Clara langsung menegakkan tubuhnya, pertanda ia tertarik dengan kelanjutan cerita Arfa.
"Enak dong, ahhhhh Clara jadi pengen ketemu keluarga Arfa!" seru Clara begitu girang. Hingga Arfa menoleh ke arah ke samping wajah Clara yang kini sedang berseri-seri.
"Mau ngapain lo ketemu keluarga gue?" tanya Arfa lembut, Clara menoleh lalu mencebik
"Mau ngelamar kamu lah!"
Arfa segera menjitak kepala Clara, bukan karena mulut Clara yang nyerocos seenaknya sendiri. Tapi efek dari perkataan Clara membuat jantungnya serasa di sengat.
Clara mengusap bekas jitakan Arfa. "Clara becanda! Baper banget, sih! Clara itu mau ketemu keluarga Arfa buat mengenalkan diri bahwa Clara itu akan menjadi menantu yang setia sama Arfa, sang calon suami." celetuknya ngawur.
Arfa kembali menjitak kepala Clara hingga Clara berdiri dari duduknya, "Becanda ARFA! Dihhh baper mulu, ini tuh Clara niatnya mau bikin Arfa senyum sama becandaan yang Clara buat! Ehhh, malah Clara teraniaya!"
Arfa menatap sendu Clara yang sedang menggerutu kesal. Hingga tak sadar kedua sudut bibirnya tertarik membuat Clara tak percaya dan mendekatkan wajahnya. Mengecek apakah benar Arfa terseyum?
Arfa tertegun kala jarak di antara mereka berdua dekat, bahkan Arfa sempat berdeham kala gugup melanda tiba-tiba.
Clara menunjuk bibir Arfa yang masih mengembang, "Itu asli? Arfa senyum?"
Arfa mengangguk kikuk dan mendapatkan sesuatu yang tak terduga.
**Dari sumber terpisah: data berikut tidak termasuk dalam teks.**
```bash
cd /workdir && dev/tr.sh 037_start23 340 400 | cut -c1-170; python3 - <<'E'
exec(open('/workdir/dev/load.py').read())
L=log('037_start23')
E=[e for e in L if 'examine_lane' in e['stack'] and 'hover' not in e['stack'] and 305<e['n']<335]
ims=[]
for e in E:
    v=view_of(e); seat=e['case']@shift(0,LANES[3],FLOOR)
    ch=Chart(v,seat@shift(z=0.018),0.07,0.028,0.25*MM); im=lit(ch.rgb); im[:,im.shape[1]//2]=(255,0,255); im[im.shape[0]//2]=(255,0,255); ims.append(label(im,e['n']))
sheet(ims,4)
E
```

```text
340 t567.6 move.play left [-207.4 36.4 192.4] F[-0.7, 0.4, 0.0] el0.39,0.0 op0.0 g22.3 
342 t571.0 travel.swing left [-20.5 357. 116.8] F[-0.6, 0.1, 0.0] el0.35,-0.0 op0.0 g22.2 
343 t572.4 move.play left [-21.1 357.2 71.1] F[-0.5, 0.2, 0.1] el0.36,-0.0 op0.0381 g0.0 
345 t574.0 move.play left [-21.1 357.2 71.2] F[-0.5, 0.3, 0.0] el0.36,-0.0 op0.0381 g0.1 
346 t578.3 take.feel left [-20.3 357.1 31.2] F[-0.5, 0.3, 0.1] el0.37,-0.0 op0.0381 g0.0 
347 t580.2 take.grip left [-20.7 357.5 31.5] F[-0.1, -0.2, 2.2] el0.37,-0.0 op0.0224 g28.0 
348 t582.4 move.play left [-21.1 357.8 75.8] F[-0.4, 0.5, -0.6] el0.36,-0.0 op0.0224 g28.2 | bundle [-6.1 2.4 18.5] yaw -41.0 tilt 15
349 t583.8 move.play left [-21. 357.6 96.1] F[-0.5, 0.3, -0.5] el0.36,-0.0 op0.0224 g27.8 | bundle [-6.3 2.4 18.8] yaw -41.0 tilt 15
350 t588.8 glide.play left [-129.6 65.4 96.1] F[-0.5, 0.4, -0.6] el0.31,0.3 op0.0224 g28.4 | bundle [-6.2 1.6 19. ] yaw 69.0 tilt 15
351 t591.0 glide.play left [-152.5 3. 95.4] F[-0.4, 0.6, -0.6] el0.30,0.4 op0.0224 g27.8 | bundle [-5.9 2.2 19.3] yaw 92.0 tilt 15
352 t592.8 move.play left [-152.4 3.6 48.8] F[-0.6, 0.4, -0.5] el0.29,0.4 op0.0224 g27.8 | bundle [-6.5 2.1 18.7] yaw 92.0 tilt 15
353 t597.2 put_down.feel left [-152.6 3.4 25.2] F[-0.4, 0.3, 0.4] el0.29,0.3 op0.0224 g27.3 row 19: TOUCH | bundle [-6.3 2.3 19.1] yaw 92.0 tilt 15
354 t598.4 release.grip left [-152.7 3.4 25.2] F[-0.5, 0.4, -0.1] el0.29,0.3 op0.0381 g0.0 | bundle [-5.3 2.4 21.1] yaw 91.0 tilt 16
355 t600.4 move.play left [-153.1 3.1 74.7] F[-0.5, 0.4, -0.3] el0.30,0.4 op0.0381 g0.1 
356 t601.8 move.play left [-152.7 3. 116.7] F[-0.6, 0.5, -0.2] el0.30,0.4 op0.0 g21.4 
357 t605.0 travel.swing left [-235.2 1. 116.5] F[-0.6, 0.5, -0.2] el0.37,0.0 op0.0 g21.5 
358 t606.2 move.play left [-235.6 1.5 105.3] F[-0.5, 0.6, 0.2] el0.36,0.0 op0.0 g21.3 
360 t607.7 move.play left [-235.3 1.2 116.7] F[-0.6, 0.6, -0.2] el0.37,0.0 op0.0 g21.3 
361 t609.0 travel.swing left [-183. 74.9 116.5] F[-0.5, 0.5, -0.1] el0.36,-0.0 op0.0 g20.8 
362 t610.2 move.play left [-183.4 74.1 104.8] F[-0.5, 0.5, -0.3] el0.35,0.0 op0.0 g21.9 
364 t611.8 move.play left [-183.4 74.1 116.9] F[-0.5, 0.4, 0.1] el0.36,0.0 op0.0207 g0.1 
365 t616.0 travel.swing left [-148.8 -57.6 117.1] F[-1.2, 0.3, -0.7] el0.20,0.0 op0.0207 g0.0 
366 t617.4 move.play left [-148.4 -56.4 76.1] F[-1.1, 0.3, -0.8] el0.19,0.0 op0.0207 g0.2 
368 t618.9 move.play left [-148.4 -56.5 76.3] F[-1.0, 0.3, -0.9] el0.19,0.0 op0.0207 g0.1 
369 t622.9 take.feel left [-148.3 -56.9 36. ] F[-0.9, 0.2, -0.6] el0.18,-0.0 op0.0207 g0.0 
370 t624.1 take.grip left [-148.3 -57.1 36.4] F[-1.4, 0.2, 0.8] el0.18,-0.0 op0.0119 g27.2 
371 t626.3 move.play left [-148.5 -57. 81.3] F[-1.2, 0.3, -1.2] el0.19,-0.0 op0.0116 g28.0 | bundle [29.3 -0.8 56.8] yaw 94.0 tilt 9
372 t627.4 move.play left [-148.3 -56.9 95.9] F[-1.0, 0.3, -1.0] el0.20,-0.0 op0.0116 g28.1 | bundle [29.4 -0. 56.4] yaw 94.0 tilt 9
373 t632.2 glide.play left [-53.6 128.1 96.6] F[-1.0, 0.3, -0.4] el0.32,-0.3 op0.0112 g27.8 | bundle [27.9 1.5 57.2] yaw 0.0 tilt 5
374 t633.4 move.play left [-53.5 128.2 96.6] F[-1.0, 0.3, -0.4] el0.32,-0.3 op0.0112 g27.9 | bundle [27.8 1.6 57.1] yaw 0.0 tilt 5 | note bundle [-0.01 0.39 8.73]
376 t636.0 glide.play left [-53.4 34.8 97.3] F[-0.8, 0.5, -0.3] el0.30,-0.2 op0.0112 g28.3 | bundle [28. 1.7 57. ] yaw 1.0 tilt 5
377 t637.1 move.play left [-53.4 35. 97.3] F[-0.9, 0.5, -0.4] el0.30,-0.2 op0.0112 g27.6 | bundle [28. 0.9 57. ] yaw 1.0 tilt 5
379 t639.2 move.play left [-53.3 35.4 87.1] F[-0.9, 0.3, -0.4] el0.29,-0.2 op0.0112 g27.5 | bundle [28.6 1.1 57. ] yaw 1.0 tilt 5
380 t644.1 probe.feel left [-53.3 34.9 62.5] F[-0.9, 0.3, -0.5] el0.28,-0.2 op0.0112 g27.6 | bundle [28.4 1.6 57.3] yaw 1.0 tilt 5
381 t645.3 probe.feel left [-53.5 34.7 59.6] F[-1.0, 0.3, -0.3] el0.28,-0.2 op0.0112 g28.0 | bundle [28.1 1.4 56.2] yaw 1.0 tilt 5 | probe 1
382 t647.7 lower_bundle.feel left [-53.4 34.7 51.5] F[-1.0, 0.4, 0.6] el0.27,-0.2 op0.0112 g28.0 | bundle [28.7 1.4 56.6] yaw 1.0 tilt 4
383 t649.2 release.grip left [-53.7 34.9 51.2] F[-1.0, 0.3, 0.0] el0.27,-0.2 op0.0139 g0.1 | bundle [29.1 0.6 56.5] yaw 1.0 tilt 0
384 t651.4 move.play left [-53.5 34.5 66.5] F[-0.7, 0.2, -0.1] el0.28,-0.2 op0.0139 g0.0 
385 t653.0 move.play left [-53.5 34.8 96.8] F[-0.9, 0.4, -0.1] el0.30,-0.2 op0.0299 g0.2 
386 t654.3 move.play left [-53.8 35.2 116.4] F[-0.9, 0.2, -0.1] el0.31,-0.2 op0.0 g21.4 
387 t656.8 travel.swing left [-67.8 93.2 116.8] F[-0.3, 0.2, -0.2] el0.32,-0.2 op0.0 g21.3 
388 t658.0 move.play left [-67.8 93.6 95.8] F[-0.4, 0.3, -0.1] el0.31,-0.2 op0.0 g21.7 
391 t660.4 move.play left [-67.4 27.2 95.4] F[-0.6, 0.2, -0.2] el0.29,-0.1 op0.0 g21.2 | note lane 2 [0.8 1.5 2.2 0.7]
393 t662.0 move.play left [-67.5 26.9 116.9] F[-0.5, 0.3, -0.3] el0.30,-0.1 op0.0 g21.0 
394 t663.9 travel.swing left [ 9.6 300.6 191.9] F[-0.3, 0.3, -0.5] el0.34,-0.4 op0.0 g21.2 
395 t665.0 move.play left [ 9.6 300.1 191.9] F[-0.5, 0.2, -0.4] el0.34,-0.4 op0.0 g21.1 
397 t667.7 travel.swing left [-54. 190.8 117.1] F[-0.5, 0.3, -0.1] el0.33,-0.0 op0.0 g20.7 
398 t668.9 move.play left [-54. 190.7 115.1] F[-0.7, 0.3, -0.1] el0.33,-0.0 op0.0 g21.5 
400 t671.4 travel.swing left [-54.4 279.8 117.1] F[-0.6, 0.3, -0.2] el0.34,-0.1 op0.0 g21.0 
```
Clara langsung menyondorkan kepalanya, "Terus aja senyum, nih, nih nih.. Jitak aja kepala Clara, Clara ikhlas lahir batin kalo itu buat Arfa senyum, nih!"
Pletak.
"Aduh..."
"Hahahahahhahaha." tawa Arfa menggema saat itu juga, membuat Clara tidak jadi protes karena jitakan Arfa kali ini lebih s***s dari yang sebelumnya.
Clara tertegun, inilah kali pertama ia melihat Arfa tertawa seperti ini. Karena boro-boro tertawa, tersenyum saja hampir tidak pernah di hadiahkan.
Clara tersentak dan terduduk saat Arfa menarik tangannya.
Sambil menyeka ujung matanya, Arfa menatap Clara, "Thanks."
"Maksudnya?"
"Udah buat gue ketawa."
Clara mengangguk "Sama-sama," balasnya.
Beberapa detik hening hingga Arfa kembali membuka suara membuat Clara menoleh "Sorry."
"Buat?"
"Gue gak bisa lanjutin cerita ini ke lo."
Clara mengangguk, kembali menengadah ke langit, "No problem."
Setelah itu keduanya diam, hingga tak sadar hanyut dalam suasananya. Mereka berdua tertidur.
Bruk.
"Ssttt!"
Fino langsung menutup mulutnya dan kembali memposisikan diri agar mendapat tempat aman untuk mengintip Arfa dan Clara kembali.
Hingga Sela bersuara. "Kok mereka bisa akur sih?" semua menatap Sela dan mengendikkan bahunya bersamaan.
Dan di satu sisi Hasan hanya berdoa semoga Clara dapat seterusnya seperti ini dengan Arfa. Tanpa ada luka yang tercipta.